Während die Kinder die IMAX-Vorführung einer Reise zur Raumstation eher „blöd“ fanden, hatten die erwachsenen Besucher oft hier ihr erstes richtiges „Aha“-Erlebnis. Der Text zu dem Film ist naive, banale NASA-Prosa, in der alles positiv ist und Abstürze des Space Shuttle einfach keinen Platz haben, weil alles eben positiv ist.
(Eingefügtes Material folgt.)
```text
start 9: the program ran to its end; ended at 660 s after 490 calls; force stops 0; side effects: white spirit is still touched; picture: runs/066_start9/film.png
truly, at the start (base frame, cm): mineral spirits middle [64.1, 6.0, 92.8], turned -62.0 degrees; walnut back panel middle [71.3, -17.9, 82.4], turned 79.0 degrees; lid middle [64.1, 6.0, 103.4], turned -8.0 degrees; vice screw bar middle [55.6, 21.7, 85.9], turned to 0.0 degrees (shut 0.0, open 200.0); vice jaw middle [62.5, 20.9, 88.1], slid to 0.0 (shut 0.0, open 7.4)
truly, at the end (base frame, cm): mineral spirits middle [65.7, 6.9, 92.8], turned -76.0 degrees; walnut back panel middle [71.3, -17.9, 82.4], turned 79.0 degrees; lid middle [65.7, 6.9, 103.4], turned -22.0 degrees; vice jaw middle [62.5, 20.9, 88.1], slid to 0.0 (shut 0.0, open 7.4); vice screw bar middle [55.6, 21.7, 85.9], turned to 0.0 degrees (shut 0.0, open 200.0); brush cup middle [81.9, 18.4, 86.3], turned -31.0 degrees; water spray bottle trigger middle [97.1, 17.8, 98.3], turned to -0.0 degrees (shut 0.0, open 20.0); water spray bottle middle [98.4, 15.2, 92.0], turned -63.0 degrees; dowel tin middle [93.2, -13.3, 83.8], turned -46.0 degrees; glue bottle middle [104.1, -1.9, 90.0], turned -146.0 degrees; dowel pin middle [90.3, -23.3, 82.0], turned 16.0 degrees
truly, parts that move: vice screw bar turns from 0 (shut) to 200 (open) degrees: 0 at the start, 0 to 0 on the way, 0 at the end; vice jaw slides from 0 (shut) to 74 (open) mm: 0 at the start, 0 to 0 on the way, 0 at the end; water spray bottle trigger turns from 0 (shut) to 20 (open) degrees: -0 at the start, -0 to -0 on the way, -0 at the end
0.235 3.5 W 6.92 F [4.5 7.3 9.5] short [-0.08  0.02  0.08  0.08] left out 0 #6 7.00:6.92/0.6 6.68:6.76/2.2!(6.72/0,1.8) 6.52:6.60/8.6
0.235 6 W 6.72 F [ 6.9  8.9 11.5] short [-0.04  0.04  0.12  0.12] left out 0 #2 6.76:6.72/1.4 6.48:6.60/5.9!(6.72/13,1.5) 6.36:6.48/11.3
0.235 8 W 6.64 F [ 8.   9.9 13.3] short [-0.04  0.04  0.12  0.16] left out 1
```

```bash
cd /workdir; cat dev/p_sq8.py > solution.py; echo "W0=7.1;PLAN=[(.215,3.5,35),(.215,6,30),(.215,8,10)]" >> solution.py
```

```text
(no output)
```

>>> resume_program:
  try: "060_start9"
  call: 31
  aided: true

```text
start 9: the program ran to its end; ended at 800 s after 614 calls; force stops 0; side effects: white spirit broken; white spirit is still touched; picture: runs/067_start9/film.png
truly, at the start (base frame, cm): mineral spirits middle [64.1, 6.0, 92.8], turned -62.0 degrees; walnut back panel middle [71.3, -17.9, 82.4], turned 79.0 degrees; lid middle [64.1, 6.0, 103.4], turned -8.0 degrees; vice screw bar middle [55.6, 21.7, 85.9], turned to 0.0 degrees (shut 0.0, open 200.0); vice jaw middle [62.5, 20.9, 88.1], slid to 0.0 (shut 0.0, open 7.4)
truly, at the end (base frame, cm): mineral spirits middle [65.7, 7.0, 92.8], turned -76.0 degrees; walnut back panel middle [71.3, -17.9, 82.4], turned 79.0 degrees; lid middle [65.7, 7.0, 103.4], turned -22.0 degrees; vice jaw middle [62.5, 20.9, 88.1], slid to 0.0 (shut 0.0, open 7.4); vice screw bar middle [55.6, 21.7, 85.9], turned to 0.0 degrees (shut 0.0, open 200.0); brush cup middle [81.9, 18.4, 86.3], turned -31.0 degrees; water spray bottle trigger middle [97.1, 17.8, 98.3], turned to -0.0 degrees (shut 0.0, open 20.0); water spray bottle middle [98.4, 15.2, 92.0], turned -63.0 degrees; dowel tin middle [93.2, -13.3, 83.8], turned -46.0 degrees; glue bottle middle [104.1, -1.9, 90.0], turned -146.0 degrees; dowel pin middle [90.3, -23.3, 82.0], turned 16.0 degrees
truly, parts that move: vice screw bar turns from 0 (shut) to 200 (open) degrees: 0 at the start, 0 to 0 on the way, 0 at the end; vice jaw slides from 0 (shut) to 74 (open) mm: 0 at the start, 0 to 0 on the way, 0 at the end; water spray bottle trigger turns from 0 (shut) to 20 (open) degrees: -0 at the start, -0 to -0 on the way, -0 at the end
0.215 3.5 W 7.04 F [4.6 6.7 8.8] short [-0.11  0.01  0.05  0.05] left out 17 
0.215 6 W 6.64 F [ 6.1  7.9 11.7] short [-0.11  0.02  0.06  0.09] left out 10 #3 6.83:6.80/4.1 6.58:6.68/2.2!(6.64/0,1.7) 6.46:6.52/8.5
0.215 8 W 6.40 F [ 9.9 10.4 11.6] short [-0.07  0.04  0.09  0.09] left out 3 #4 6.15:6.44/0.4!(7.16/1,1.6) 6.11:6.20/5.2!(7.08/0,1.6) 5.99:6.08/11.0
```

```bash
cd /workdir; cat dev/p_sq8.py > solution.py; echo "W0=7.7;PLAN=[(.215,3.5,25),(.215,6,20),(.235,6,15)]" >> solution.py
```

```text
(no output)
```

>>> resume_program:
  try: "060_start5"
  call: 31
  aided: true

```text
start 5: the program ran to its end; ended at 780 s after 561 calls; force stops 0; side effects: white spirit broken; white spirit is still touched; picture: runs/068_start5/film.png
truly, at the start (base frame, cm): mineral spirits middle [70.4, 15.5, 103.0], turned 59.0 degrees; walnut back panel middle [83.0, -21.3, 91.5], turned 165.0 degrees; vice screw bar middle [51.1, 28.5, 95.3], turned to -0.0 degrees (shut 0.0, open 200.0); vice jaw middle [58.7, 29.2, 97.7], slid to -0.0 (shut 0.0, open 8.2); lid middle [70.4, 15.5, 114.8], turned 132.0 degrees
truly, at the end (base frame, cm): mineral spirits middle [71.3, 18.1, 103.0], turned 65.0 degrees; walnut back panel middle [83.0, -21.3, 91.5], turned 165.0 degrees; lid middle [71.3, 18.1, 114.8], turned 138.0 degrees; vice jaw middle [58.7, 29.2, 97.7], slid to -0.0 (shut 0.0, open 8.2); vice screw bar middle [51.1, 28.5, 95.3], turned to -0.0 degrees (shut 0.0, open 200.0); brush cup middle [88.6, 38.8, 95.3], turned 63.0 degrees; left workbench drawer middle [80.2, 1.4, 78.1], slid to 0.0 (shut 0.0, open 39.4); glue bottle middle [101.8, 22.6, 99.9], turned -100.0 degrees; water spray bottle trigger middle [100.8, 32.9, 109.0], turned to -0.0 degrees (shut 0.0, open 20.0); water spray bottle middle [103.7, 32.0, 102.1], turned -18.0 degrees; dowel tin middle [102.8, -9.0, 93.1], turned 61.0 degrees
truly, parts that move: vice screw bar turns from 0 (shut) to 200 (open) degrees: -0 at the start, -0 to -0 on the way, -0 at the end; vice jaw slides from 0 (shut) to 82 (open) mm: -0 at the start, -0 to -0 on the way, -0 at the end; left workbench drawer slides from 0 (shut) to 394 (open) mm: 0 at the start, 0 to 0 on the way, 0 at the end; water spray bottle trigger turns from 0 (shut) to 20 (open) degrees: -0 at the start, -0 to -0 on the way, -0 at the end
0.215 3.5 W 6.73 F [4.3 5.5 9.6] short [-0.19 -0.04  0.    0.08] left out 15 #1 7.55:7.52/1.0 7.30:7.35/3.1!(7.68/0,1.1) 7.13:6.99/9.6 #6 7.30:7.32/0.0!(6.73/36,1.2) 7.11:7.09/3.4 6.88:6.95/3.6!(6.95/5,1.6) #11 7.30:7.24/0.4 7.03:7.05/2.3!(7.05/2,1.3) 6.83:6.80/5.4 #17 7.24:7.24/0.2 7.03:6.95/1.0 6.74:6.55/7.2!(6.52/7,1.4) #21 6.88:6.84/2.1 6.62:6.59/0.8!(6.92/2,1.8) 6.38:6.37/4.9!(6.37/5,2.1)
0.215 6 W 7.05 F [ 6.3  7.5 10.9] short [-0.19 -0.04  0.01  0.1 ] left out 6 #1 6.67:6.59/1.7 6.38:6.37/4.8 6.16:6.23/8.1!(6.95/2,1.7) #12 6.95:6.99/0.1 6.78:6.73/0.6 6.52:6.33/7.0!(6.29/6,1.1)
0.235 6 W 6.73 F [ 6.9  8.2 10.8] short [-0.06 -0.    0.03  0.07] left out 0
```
Aber die Bilder sind dennoch beeindruckend, und mancher hatte hier sein erstes IMAX-Kinoerlebnis: Die Dreckteilchen in der Staubwolke beim Start der Ariane-Rakete fliegen bis direkt auf die Brille, und mit dieser 3D-Brille auf der Nase sitzt man praktisch mittendrin in der Raumstation.

Außerhalb des Space Center-Gebäudes hat die Maschinenbaufirma Huss eine ihrer „Shot‘n Shot“-Geräte aufgebaut: 65 Meter hoch werden die fest angeschnallten Menschen geschossen, das ist das Gefühl, das die Astronauten beim Start auch haben. Nur haben sie keinen freien Blick über die Dächer von Gröpelingen.